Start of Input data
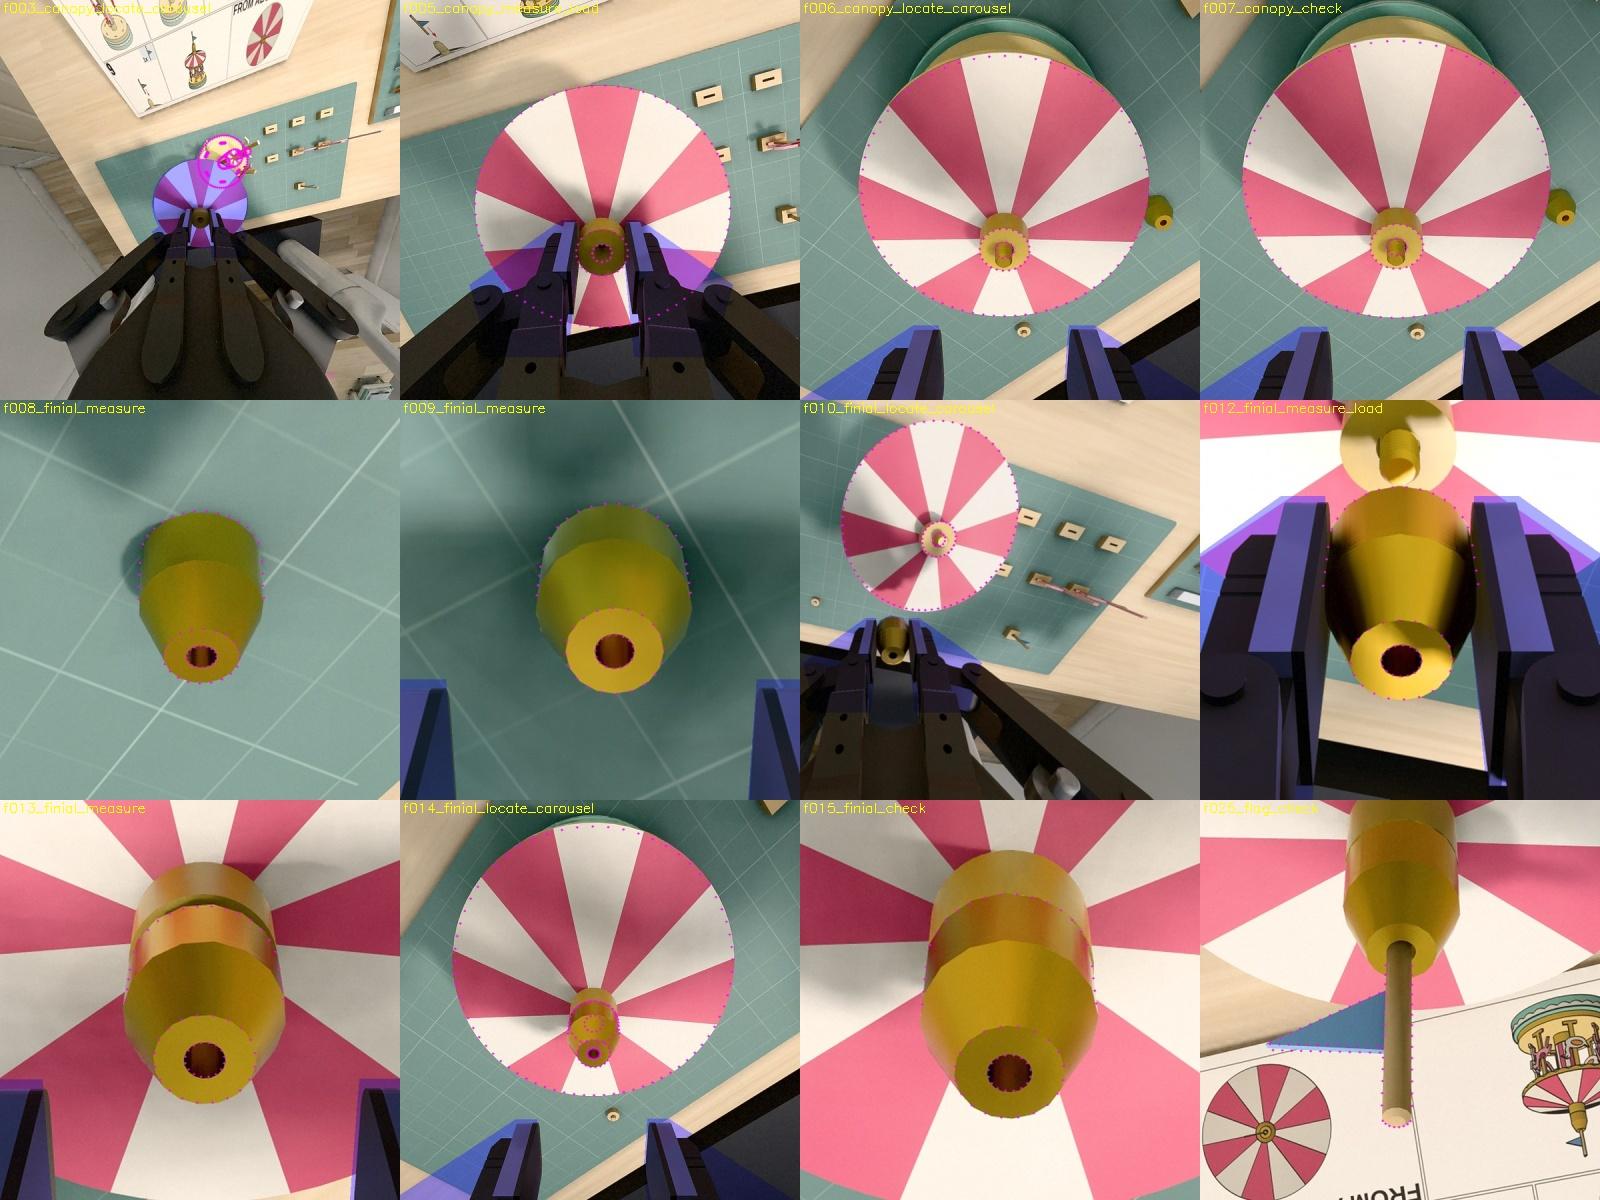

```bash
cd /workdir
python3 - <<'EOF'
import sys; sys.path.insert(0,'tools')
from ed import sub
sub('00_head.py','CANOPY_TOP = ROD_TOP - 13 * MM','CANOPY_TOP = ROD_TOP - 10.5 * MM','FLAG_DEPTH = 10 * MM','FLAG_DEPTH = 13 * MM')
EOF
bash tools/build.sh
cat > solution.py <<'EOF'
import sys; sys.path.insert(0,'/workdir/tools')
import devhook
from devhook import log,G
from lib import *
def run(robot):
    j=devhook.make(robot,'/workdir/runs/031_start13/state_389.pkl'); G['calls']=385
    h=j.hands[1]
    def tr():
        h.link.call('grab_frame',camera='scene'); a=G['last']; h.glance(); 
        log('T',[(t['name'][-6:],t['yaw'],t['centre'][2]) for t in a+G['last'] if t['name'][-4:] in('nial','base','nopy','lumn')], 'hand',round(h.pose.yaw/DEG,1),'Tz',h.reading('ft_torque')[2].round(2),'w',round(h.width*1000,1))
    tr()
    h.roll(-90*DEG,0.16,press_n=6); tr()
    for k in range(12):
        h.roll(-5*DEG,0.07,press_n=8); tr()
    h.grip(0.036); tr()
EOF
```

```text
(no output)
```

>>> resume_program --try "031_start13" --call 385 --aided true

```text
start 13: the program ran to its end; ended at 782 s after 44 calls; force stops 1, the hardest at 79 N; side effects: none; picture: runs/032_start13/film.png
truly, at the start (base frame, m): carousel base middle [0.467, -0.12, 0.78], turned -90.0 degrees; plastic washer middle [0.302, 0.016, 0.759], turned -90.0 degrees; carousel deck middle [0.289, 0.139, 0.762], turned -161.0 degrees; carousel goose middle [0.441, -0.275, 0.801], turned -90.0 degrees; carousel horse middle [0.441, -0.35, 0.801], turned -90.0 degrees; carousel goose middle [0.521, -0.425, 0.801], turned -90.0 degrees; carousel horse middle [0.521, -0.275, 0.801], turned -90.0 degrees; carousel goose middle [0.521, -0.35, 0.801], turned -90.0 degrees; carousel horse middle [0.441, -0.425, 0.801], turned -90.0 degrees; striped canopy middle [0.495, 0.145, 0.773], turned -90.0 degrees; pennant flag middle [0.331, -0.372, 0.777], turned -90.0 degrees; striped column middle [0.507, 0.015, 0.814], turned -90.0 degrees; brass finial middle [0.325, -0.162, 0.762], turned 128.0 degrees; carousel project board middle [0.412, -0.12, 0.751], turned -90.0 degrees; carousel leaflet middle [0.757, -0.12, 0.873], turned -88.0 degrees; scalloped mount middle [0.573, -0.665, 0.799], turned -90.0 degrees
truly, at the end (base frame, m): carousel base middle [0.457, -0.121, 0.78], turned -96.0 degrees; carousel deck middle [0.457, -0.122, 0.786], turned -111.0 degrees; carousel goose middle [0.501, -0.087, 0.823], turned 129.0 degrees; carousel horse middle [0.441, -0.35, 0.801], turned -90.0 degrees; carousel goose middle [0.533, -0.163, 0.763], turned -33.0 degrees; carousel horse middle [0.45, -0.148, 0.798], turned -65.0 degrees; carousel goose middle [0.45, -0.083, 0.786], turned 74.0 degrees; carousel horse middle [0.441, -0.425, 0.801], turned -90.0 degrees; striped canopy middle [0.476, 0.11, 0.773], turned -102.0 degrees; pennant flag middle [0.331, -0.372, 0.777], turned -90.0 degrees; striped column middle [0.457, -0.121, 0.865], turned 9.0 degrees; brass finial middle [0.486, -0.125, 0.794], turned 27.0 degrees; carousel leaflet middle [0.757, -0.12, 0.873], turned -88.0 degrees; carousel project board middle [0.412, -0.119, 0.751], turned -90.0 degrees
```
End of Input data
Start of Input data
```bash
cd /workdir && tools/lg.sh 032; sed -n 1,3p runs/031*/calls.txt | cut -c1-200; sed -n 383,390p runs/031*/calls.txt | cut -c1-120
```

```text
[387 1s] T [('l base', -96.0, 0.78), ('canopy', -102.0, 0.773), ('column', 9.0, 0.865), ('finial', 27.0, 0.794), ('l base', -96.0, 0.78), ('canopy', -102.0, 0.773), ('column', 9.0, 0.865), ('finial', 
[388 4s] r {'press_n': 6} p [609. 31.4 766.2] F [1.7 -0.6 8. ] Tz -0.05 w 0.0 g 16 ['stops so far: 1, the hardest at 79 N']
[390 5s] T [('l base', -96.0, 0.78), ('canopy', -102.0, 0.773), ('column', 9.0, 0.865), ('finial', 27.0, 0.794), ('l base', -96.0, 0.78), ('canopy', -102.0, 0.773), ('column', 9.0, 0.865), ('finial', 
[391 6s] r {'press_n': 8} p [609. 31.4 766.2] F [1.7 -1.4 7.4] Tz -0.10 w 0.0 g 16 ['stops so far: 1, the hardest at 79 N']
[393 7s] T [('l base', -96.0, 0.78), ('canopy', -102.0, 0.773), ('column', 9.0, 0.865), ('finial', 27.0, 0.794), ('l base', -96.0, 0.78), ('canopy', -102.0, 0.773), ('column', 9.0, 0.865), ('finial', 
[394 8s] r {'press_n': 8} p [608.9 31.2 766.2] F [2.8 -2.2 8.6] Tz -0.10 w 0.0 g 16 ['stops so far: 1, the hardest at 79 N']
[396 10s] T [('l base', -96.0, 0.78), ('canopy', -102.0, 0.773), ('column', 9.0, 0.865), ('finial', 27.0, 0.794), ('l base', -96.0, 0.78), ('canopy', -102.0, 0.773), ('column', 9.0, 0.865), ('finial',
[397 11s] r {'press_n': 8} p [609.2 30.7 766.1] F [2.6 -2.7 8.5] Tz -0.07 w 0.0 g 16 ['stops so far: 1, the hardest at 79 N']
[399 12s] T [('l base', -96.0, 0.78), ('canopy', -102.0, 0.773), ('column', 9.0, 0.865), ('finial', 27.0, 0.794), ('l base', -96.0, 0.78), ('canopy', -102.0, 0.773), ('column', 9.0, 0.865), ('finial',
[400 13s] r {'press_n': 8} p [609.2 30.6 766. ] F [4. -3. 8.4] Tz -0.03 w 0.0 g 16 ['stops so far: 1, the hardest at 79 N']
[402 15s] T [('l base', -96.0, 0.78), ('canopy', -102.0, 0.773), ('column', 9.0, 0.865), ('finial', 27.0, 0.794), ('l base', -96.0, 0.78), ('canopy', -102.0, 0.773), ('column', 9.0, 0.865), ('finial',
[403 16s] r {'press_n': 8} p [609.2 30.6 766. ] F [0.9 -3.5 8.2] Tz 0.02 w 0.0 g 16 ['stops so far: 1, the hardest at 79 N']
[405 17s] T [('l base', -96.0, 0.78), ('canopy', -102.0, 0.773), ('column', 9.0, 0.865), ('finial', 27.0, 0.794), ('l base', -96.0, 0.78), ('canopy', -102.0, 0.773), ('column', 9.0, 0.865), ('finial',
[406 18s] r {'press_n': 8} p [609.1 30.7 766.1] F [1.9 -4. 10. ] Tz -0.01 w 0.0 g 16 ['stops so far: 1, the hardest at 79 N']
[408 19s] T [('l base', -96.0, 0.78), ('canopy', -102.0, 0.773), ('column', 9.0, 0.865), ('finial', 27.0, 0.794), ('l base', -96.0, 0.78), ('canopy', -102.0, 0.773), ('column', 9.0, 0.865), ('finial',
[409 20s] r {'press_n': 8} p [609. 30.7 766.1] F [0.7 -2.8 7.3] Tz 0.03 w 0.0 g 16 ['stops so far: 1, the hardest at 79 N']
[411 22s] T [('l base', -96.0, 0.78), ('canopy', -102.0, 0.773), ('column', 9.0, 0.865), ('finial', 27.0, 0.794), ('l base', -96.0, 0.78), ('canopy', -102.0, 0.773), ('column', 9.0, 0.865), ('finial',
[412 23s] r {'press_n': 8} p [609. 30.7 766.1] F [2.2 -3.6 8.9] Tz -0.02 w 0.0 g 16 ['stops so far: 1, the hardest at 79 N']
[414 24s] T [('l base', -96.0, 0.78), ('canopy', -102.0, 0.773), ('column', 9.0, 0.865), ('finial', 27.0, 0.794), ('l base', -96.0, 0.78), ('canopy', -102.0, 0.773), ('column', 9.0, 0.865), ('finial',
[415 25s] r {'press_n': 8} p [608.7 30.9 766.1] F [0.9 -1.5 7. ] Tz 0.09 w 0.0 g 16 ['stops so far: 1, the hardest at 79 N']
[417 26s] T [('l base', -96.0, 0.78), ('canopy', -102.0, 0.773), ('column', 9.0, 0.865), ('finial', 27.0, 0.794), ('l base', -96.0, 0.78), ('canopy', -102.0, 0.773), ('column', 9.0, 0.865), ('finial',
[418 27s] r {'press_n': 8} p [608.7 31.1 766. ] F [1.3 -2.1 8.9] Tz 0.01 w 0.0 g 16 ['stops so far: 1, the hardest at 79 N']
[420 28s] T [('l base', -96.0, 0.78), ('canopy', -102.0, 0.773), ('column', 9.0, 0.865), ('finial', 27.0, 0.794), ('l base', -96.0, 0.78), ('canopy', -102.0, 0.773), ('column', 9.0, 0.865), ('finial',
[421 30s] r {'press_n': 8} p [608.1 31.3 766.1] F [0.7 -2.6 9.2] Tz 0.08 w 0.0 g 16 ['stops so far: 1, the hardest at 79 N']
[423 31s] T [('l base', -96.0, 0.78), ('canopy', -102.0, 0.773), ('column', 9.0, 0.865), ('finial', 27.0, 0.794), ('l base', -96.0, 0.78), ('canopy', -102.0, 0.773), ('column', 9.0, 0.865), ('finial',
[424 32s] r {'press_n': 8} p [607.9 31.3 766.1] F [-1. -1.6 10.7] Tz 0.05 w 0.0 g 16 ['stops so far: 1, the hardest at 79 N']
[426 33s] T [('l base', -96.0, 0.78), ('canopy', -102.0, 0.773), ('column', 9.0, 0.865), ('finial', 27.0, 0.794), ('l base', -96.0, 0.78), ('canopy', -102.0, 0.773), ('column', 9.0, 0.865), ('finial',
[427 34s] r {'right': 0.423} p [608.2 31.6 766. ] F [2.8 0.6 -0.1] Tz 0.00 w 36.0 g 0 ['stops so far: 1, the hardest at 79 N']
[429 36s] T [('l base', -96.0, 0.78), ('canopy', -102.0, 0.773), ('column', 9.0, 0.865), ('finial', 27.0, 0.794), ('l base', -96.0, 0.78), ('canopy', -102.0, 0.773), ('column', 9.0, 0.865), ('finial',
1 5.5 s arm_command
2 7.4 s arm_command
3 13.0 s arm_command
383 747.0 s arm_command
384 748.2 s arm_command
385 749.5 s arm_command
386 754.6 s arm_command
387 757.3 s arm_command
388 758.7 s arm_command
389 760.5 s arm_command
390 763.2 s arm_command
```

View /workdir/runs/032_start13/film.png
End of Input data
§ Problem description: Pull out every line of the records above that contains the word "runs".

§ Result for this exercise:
    j=devhook.make(robot,'/workdir/runs/031_start13/state_389.pkl'); G['calls']=385
start 13: the program ran to its end; ended at 782 s after 44 calls; force stops 1, the hardest at 79 N; side effects: none; picture: runs/032_start13/film.png
cd /workdir && tools/lg.sh 032; sed -n 1,3p runs/031*/calls.txt | cut -c1-200; sed -n 383,390p runs/031*/calls.txt | cut -c1-120
View /workdir/runs/032_start13/film.png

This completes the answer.